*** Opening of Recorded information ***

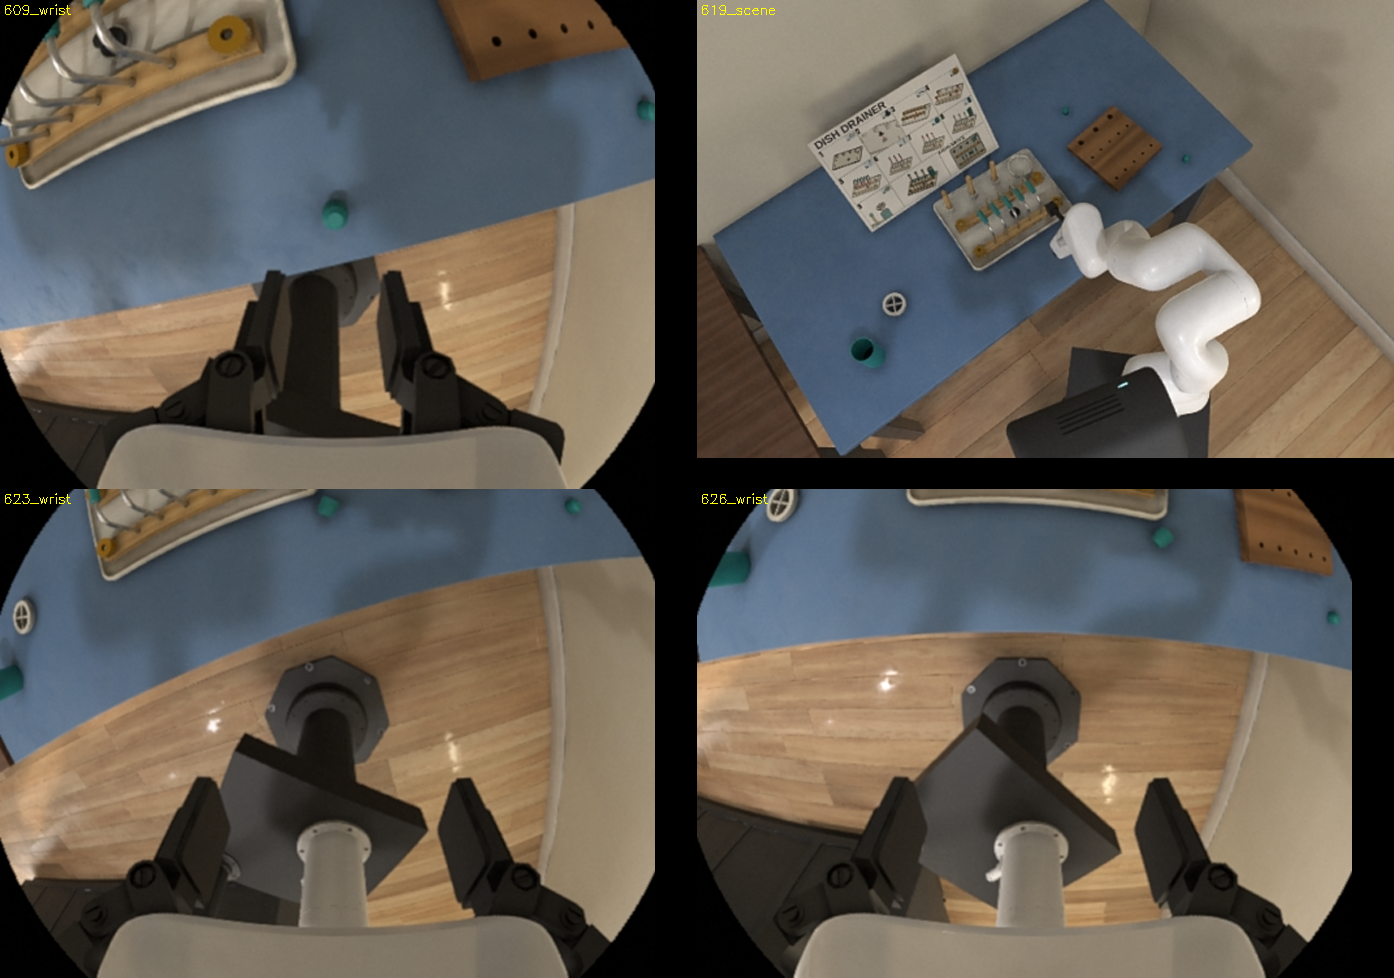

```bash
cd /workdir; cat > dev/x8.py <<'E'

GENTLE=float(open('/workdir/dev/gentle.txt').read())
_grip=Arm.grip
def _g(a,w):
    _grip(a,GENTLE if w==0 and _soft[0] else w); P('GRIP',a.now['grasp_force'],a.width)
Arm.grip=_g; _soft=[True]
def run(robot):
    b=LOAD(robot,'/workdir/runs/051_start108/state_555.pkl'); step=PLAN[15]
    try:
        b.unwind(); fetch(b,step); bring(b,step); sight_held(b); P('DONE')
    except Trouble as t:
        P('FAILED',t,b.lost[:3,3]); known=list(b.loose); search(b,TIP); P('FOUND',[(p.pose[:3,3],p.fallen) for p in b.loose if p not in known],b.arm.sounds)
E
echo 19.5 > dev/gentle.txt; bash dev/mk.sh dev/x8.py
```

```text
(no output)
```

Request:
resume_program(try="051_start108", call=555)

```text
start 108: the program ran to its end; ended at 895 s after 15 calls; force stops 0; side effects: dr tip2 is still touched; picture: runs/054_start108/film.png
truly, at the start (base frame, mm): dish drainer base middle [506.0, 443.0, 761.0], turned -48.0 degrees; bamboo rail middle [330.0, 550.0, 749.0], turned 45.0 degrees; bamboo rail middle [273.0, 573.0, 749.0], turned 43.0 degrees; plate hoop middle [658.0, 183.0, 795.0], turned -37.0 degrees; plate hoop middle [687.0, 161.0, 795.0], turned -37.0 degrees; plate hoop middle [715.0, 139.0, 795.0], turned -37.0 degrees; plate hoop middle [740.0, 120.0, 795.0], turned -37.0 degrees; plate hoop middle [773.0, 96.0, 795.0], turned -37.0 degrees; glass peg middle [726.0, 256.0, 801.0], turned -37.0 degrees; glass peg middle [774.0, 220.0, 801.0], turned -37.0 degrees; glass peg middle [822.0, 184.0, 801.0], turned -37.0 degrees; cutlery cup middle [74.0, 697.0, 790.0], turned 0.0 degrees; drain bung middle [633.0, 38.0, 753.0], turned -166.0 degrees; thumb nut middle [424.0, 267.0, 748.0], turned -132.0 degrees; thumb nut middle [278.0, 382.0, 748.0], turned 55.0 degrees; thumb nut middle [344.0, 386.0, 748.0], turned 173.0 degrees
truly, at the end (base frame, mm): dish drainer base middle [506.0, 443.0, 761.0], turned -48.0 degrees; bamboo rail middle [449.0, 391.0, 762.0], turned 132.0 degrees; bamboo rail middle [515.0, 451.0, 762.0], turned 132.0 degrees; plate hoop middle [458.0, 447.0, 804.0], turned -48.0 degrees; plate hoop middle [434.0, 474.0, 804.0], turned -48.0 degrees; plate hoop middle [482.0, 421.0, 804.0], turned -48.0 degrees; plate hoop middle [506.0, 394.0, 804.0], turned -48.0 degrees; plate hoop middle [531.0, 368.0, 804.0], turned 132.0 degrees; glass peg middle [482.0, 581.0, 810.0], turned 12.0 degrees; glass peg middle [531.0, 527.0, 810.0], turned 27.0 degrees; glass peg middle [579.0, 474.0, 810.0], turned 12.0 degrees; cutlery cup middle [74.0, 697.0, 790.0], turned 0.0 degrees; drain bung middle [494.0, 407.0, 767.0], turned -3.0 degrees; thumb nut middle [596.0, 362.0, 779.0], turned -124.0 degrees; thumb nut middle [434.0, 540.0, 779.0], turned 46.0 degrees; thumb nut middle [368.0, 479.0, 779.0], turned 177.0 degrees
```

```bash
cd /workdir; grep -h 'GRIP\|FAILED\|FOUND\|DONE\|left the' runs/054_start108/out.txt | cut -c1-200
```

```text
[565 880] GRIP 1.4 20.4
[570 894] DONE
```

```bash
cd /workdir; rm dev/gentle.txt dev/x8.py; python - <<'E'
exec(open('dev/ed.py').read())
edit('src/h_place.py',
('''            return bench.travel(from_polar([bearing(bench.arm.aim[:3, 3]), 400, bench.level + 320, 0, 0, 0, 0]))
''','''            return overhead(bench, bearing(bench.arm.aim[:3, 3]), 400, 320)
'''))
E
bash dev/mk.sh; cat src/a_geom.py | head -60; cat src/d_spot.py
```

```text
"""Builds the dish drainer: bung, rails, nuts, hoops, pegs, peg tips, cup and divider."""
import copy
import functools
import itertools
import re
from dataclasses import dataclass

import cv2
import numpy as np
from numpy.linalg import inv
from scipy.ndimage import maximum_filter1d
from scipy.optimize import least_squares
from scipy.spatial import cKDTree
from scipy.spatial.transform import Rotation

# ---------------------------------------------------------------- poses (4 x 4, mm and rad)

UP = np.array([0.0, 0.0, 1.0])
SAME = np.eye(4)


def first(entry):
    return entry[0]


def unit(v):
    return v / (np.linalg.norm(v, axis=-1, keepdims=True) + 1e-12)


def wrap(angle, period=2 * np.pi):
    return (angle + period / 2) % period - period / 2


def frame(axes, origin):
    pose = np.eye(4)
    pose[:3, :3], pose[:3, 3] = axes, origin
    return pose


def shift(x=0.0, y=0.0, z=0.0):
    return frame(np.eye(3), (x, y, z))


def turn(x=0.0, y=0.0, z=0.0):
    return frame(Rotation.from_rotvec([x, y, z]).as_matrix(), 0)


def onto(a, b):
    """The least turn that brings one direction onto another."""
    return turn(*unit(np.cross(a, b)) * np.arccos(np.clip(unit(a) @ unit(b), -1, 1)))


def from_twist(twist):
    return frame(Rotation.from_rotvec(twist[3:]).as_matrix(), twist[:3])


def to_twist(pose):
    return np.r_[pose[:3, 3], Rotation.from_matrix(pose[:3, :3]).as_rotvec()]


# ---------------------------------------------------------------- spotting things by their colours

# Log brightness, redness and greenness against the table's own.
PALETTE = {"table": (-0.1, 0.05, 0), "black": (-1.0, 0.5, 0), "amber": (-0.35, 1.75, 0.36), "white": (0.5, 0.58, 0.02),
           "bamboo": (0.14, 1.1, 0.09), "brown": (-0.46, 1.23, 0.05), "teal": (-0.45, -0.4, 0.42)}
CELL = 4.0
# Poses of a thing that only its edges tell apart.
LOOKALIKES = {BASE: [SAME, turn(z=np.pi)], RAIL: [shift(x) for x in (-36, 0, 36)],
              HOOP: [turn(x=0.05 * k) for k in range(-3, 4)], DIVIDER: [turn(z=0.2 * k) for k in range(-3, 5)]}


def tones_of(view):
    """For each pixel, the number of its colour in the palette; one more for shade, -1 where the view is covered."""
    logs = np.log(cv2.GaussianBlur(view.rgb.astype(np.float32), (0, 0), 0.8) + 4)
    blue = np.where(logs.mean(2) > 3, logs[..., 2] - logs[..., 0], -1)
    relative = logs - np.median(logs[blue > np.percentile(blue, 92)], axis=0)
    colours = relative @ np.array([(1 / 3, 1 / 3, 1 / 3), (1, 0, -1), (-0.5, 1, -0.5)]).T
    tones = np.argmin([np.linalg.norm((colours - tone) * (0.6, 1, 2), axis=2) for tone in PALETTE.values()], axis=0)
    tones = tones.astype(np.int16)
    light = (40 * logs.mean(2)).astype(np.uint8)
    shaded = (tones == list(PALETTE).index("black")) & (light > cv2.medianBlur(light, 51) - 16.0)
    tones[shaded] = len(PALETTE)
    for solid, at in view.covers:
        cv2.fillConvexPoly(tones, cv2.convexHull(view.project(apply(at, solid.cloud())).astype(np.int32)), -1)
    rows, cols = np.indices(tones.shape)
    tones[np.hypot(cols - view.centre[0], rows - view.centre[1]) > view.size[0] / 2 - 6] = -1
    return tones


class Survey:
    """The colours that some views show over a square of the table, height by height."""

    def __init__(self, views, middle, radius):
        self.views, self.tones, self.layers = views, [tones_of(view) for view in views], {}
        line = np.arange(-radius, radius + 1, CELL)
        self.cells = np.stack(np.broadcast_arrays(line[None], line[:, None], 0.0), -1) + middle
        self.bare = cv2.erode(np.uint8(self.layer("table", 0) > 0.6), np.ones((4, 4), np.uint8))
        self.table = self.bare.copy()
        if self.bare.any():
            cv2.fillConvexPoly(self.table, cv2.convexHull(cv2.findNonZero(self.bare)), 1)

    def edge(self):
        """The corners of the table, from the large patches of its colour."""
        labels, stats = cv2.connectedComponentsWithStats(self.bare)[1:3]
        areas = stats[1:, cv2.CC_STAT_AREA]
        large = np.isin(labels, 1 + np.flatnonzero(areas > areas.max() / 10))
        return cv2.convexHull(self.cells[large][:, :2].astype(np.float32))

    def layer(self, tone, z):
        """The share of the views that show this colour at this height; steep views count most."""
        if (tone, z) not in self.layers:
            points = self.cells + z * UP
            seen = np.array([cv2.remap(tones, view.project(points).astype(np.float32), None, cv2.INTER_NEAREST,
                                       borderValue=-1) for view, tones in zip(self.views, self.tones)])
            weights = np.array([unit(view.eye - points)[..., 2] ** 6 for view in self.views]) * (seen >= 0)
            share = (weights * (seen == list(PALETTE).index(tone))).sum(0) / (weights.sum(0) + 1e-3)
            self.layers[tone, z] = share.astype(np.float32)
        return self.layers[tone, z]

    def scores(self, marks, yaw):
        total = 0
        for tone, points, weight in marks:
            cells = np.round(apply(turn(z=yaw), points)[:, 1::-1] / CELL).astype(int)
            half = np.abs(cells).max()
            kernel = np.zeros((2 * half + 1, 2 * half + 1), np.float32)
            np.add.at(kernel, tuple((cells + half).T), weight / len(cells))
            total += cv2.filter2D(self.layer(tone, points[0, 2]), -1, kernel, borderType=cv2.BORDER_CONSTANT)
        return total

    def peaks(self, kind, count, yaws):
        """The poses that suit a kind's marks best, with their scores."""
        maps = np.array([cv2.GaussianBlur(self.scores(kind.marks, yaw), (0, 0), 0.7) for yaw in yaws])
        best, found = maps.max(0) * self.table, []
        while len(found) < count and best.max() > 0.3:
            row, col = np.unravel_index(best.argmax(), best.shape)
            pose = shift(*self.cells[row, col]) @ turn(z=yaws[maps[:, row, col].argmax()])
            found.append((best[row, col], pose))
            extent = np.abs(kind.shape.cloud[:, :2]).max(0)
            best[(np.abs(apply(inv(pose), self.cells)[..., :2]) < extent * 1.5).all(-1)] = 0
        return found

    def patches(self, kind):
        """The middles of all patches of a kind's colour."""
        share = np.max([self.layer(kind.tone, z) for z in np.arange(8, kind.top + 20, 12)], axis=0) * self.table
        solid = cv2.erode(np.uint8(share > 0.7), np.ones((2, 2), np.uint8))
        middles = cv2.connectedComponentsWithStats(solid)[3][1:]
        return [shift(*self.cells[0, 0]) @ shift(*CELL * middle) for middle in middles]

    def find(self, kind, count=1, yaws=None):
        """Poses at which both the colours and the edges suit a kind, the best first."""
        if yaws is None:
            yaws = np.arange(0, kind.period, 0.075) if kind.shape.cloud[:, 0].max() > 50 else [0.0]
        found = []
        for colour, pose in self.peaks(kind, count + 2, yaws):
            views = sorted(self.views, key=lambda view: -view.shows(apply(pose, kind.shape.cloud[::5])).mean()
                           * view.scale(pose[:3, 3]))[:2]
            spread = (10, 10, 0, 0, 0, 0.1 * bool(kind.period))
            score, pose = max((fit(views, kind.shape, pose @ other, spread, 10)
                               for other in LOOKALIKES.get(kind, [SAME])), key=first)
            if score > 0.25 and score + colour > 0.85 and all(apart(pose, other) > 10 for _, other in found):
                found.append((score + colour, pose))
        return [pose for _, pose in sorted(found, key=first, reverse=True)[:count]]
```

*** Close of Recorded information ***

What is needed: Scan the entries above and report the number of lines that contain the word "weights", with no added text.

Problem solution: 2